Clouds play an active role in the processing and cycling of chemicals in the atmosphere. Gases and aerosols can enter cloud droplets through absorption/condensation (of soluble gases) and activation and impact scavenging (of aerosol particles). Once inside the cloud droplets these tracers can dissolve, dissociate, and undergo chemical reactions. For example, it is believed that aqueous phase chemistry in cloud is the highest contributor to sulphate aerosol production. Some of the aqueous-phase tracers will be removed from the atmosphere when precipitation forms and reaches the ground. However, the majority of clouds are non-precipitating, and upon cloud dissipation and evaporation, the tracers, physically and chemically altered, will be released to the atmosphere. Updrafts and downdrafts in convective clouds are also efficient ways of redistributing atmospheric tracers in the vertical. It is therefore important to represent these cloud-related physical and chemical processes when modelling the transport and transformation of atmospheric chemical tracers, particularly aerosols.

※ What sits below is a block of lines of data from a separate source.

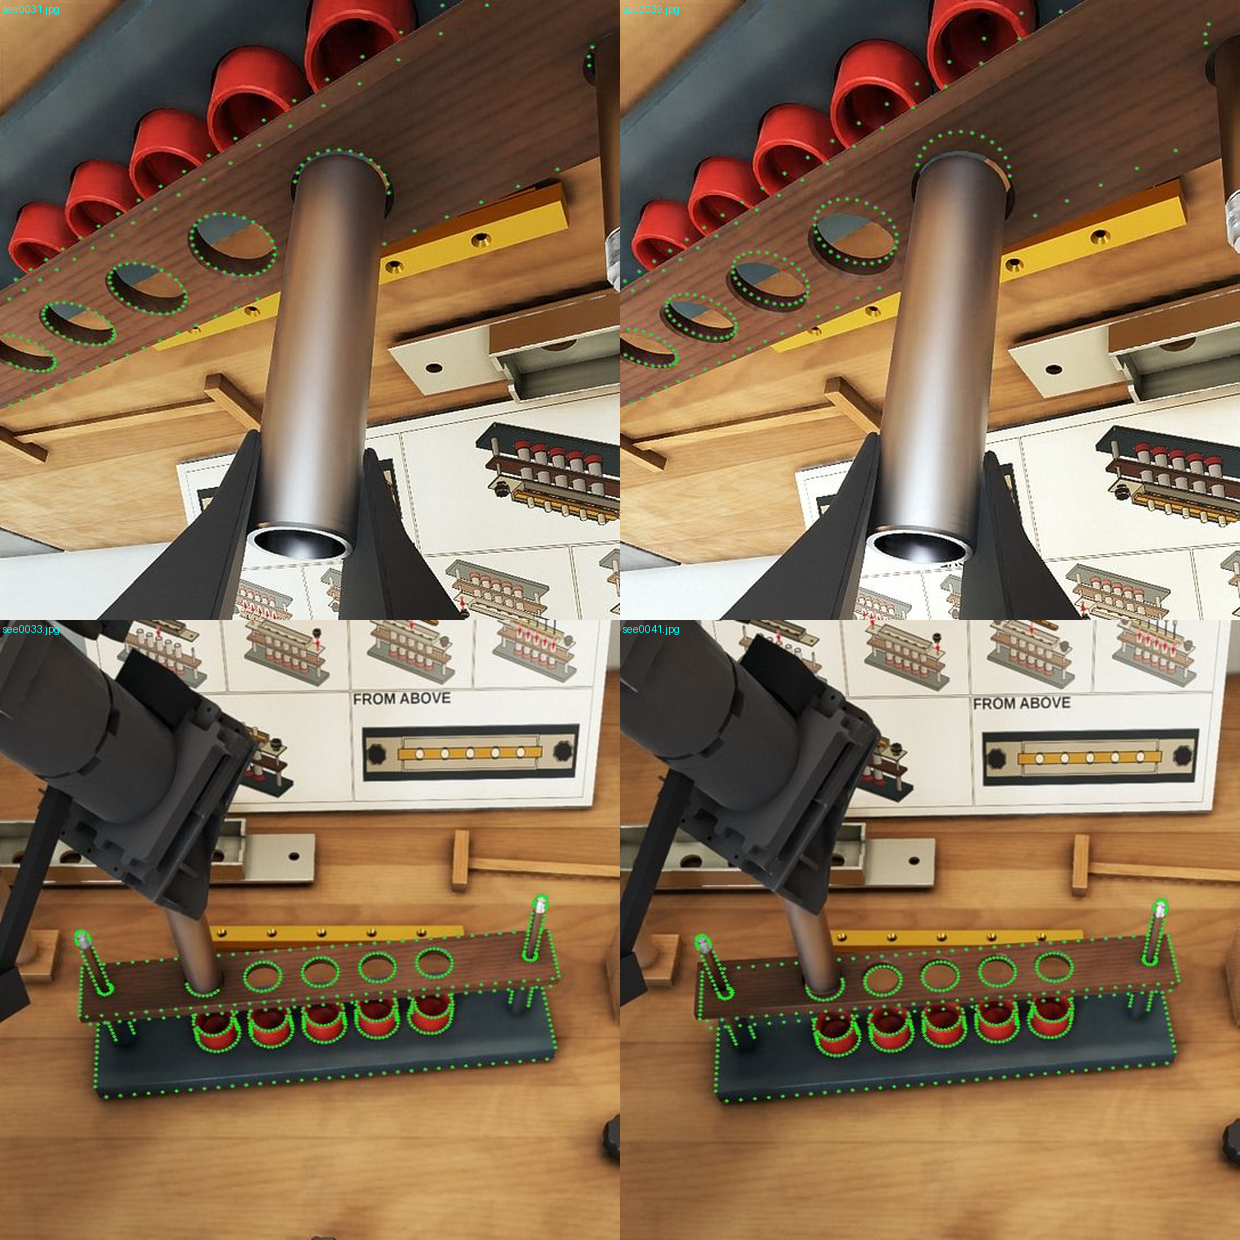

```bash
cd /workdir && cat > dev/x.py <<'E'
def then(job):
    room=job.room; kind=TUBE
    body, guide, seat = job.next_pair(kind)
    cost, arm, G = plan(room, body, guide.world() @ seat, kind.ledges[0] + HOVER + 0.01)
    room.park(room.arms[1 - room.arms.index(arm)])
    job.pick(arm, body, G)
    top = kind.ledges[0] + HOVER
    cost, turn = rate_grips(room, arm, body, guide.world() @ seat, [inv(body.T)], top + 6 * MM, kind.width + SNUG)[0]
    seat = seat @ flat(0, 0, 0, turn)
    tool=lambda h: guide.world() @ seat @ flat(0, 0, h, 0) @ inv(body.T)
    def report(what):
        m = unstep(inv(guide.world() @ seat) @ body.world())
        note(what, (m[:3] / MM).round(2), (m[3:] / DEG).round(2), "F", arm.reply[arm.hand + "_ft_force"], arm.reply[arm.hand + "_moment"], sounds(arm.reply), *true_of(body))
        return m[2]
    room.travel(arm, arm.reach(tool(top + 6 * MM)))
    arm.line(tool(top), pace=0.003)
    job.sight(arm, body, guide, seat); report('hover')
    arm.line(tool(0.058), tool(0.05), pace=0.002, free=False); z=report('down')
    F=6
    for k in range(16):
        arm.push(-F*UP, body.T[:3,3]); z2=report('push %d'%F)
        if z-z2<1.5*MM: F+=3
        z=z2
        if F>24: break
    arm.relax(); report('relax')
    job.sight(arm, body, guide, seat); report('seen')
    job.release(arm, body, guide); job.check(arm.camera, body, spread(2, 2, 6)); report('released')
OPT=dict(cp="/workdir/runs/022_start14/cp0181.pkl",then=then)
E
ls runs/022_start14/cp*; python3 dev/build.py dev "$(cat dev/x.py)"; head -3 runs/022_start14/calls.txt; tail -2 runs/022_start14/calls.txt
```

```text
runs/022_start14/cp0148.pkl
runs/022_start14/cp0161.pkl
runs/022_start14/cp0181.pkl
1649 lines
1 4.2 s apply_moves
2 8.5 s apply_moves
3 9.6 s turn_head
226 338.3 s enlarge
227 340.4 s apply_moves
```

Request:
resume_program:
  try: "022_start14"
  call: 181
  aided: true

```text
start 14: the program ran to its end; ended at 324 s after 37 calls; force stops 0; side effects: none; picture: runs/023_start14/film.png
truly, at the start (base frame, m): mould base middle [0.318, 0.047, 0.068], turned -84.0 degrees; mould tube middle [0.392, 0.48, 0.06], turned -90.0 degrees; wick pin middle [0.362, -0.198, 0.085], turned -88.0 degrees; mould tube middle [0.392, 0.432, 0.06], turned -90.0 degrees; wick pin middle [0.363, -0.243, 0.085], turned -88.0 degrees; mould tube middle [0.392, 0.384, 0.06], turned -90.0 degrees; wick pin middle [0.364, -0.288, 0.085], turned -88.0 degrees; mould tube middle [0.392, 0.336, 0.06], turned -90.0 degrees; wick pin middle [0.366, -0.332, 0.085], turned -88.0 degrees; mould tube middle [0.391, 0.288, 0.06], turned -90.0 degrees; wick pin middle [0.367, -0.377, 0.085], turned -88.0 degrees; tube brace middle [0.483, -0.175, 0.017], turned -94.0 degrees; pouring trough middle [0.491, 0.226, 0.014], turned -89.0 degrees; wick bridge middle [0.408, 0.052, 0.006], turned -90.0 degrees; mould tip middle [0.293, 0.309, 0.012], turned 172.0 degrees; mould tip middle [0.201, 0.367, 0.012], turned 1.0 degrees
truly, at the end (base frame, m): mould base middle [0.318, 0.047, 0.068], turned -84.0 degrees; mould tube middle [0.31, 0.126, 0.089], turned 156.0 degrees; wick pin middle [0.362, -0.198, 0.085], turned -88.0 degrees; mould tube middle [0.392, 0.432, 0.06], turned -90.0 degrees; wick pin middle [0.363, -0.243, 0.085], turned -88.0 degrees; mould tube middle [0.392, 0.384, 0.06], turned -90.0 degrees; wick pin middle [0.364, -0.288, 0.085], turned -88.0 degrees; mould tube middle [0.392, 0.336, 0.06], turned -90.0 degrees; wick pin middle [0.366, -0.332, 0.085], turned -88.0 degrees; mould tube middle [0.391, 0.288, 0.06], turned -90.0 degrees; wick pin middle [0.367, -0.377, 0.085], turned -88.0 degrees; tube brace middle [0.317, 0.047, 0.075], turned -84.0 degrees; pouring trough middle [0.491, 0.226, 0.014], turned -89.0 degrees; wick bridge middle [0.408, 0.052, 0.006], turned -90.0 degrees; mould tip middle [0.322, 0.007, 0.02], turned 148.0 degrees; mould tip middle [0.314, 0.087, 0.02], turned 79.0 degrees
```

A new multiple-pollutant (unified) regional air-quality modelling system, AURAMS, with size- and chemical-composition-resolved aerosols is being developed at the Meteorological Service of Canada. In the current version of AURAMS, many of the cloud processes mentioned above are represented. They include nucleation (activation) scavenging of aerosols, aqueous-phase chemistry (both mass transfer and oxidation), and wet deposition. Initial evaluations of AURAMS are being carried out for two summertime multi-day simulations in August 1988 and August 1989 over eastern North-America (during the Eulerian Model Evaluation Field Study period). This presentation will focus on the impact of the various cloud processes on modelled regional aerosols and an evaluation against the available precipitation-chemistry data for the period.